From this protocol of experience it is visible that cancellation of a habitual reinforcement leads to quite fast ugasheniye of a conditioned reflex, however up to the end "from a reflex, as a rule, does not die away. More difficultly defensive conditioned reflexes are exposed to an ugasheniye. It is more difficult to ugasit the old, strongly fixed conditioned reflex in comparison with young, just formed. Further, at a hungry dog it is more difficult to ugasit a food conditioned reflex, than at the full. These features of process of an ugasheniye are easily explainable.

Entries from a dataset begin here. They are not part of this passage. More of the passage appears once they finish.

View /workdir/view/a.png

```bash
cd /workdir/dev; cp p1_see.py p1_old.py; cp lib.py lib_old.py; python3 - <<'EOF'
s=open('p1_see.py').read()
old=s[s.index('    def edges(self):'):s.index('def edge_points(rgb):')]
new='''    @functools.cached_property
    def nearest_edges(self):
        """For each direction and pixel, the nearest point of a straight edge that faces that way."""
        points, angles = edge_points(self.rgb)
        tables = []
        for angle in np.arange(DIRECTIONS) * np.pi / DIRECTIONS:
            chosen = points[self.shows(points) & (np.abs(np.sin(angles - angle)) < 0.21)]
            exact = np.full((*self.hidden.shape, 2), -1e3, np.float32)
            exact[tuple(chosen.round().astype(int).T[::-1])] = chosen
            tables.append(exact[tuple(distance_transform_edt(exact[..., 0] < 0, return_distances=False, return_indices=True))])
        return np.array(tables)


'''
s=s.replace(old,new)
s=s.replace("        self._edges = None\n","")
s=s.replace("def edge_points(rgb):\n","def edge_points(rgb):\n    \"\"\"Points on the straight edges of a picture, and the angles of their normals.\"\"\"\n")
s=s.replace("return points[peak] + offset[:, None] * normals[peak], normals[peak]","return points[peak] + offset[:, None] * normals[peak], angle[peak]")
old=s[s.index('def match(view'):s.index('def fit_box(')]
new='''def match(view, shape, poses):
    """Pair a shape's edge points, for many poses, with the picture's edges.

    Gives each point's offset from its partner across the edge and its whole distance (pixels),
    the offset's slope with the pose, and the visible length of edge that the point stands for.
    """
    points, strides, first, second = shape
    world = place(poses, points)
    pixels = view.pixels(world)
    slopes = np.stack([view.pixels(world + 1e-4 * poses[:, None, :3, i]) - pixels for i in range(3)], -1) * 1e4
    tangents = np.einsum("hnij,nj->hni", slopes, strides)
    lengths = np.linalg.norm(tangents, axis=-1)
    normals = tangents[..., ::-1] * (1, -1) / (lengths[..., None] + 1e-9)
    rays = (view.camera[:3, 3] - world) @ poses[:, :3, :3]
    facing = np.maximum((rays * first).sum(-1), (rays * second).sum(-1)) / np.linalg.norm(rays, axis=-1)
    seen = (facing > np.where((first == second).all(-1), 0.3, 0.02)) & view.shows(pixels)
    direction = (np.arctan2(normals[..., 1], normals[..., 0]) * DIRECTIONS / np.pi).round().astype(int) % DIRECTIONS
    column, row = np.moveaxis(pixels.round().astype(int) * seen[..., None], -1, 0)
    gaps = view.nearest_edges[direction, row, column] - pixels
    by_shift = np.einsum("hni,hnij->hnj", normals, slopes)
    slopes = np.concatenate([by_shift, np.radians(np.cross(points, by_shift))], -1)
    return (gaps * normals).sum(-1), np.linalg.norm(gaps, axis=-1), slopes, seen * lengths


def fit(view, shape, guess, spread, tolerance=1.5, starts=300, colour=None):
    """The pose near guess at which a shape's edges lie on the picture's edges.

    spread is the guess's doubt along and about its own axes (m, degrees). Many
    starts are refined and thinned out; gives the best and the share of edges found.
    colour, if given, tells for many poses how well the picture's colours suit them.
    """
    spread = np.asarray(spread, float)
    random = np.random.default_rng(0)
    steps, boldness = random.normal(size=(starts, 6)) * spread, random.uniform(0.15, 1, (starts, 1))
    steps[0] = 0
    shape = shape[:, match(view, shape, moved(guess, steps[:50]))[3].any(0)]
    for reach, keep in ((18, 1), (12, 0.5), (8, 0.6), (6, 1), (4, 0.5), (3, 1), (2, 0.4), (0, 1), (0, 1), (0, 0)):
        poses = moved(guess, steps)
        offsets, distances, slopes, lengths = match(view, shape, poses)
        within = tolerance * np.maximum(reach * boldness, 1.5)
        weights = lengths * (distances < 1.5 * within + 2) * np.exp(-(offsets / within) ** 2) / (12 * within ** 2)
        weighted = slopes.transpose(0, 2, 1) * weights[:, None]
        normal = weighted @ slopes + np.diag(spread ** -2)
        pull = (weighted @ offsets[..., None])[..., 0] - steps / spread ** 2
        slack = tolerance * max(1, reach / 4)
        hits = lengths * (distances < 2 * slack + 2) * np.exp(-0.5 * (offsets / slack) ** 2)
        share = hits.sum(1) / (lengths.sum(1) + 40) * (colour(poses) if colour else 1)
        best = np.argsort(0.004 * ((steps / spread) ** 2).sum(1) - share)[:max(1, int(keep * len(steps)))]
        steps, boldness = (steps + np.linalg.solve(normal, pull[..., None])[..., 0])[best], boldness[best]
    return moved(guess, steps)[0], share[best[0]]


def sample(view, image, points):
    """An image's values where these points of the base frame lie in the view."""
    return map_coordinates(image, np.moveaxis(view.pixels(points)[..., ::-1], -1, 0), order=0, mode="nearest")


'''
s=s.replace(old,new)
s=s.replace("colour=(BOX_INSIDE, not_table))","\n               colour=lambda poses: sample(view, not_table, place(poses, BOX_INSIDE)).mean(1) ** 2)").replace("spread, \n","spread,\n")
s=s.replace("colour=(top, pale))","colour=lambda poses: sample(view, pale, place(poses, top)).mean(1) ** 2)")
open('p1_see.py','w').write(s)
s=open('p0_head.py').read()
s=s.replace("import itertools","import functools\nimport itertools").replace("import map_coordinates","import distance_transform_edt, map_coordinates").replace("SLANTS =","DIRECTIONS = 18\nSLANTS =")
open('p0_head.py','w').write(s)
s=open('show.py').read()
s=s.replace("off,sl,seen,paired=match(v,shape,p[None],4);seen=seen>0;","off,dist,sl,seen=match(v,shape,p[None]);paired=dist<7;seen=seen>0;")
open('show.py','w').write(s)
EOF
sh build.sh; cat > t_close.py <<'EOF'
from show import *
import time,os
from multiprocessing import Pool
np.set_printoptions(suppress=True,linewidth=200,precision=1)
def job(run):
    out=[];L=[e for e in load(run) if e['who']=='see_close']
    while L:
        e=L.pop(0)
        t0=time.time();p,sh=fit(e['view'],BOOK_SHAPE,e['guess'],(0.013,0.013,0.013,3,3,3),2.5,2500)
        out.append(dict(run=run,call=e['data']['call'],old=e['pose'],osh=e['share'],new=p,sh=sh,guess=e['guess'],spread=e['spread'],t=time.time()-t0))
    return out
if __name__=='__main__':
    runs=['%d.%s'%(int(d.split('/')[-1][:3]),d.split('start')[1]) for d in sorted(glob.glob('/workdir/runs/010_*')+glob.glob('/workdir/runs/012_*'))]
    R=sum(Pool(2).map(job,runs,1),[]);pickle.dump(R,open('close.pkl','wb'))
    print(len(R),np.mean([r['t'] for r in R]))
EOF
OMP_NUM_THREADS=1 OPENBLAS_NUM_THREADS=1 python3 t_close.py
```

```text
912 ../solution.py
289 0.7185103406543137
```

Ultraboundary braking also belongs to the unconditional. It arises at animals and the person when force of a conditional irritant or frequency of its presentation to an animal are too great and surpass a limit of operability of fragile nervous cells of bark of big hemispheres. From here and the name - ultraboundary braking. It can be observed and at action of unconditional irritants. If to include a water tap so that dripped from it, at the dog who is in this room at first the unconditioned approximate reflex will be shown - the dog will approach a sink, will rise by hinder legs, will record a look the dripping water. Then the animal calms down, sits down near a sink and gradually sounds of the falling drops lead to development of ultraboundary braking in those cells of bark of big hemispheres which were excited to data
Conditioned reflexes are studied at different representatives of invertebrate and vertebrate animals. It is shown that at bees conditioned reflexes for various bright colors are well developed. If to paint a half of a little table in red, and other half green color and to put on the zel ache to a half a cup with sweet syrup, all bees will be soon
Comparative researches of speed of development of elementary conditioned reflexes at various animals at observance of the approaches described above allowed to receive results unexpected at first sight. It appeared,
Ugasatelny braking. If at a dog the conditioned slyunootdelitelny reflex is developed, it can be ugasit, having cancelled a habitual food reinforcement. Let's give an example of experiences of Pavlov with an ugasheniye of the food conditioned reflex developed on metronome sounds.
Conditioned reflexes are studied at fishes, amphibious, reptiles, birds and it is especially good at mammals. Among mammals the greatest attention is drawn by dogs and monkeys. Recently interest of scientists is caused by representatives of water mammals - dolphins. Using amazingly friendly attitude of dolphins towards the person, researchers, working with dolphins, develop at them the most difficult tool conditioned reflexes making a basis of circus representations in dolphinariums.
Differentsirovochny braking, providing thin distinction by animals and the person of closely related irritants, promotes specialization of conditioned reflexes, that is exact and correct response to external incentives.